Vous savez donc à quel moment précis ces 413 milliards doivent être dépensés au cours des sept prochaines années. Connaissant la qualité de votre cabinet et des services du ministère et de l’état-major, vous avez forcément une idée des années concernées.Or vous allez dépenser 413 milliards, sauf que la planification que vous nous proposez porte sur 400 milliards : quand donc allez-vous dépenser les 13 milliards supplémentaires ? En 2024, dépenserez-vous 1, 2 ou 13 milliards ? C’est une question assez simple. Vous avez utilisé quinze minutes de votre temps de parole illimité pour nous expliquer comment vous arriveront ces 13 milliards de ressources extrabudgétaires. Très bien, mais ce que nous vous demandons, nous, c’est : quand allez-vous les dépenser ?
L’amendement no 795 de M. Aurélien Saintoul est défendu.Quel est l’avis de la commission sur ces amendements identiques ?
C’est une très bonne chose que le ministre se soit rendu dans les territoires et qu’il ait donné des indications. Avis défavorable à ces amendements.
Quel est l’avis du Gouvernement ?
On ne peut entrer dans un niveau de détail trop important dans un rapport annexé. Cela étant, en toute bonne foi, je souhaite vous donner quelques éléments de réponse.
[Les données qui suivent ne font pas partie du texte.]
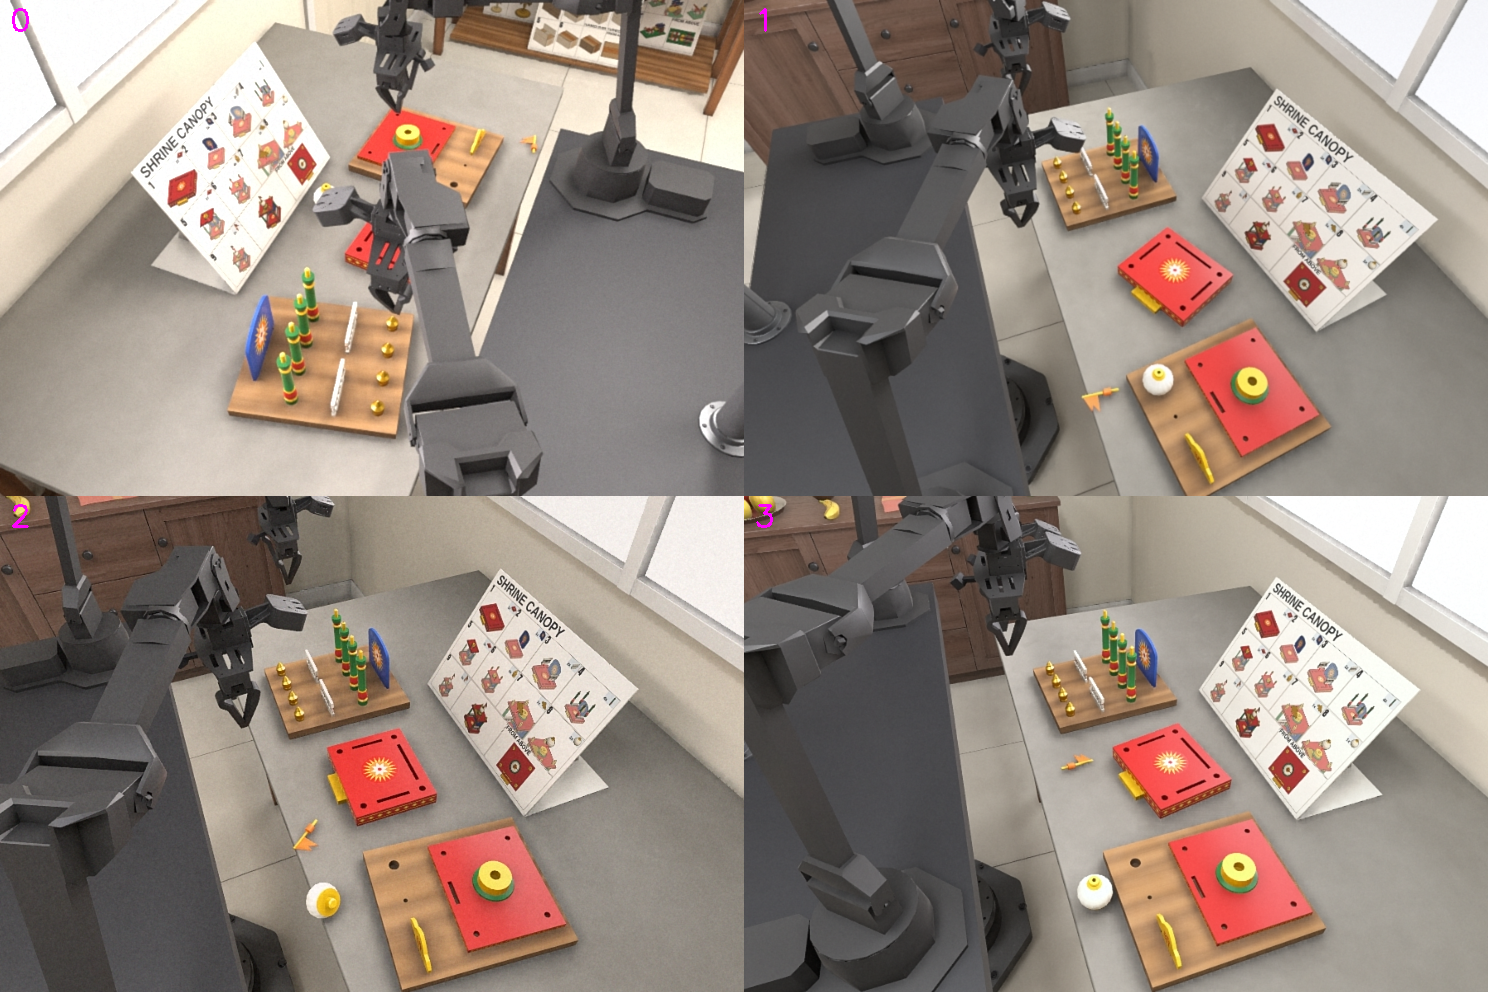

Premièrement, oui, les 413 milliards d’euros font bien l’objet d’une programmation, sous réserve d’aléas pouvant faire évoluer les choses, mais nous en sommes tous conscients.Deuxième élément, c’est mon travail d’ordonnateur, ou plutôt celui du ministère et de l’exécutif, que je représente, que d’accomplir ce travail de programmation.S’agissant maintenant des 13 milliards d’euros – troisième point –, ces crédits sont par définition destinés au ministère des armées. Ils ne sont pas spécifiquement affectés, mais le produit de l’impôt sur le revenu n’est pas non plus précisément fléché entre les différents ministères. Il s’agit du besoin physico-financier que j’évoquais tout à l’heure. Dit autrement, le rapport annexé – et […]
La parole est à M. Laurent Jacobelli.
Il est effectivement surprenant d’apprendre certaines informations sur les réseaux sociaux. Quoi qu’il en soit, pour ceux qui ont suivi les débats ces derniers jours, je ferai remarquer à M. Saintoul que, dans la première phrase de l’exposé sommaire de son amendement no 795, il n’y a pas de verbe conjugué. (Rires sur les bancs des groupes RN et LR.)
(Les amendements identiques nos 482 et 795 ne sont pas adoptés.)
Je suis saisie de deux amendements identiques, nos 999 et 1588. L’amendement no 999 de M. Bastien Lachaud est défendu.La parole est à M. Aurélien Saintoul, pour soutenir l’amendement no 1588.
Ces amendements identiques ont en réalité déjà obtenu leur réponse,…
Tout à fait !
…étant donné qu’ils ont été déposés afin de connaître les ressources extrabudgétaires du ministère des armées. Ils seront donc retirés.Pour le reste, chers collègues, ne comptez pas sur moi pour accuser notre stagiaire : j’assume totalement la responsabilité de cette erreur de langue. (Sourires.)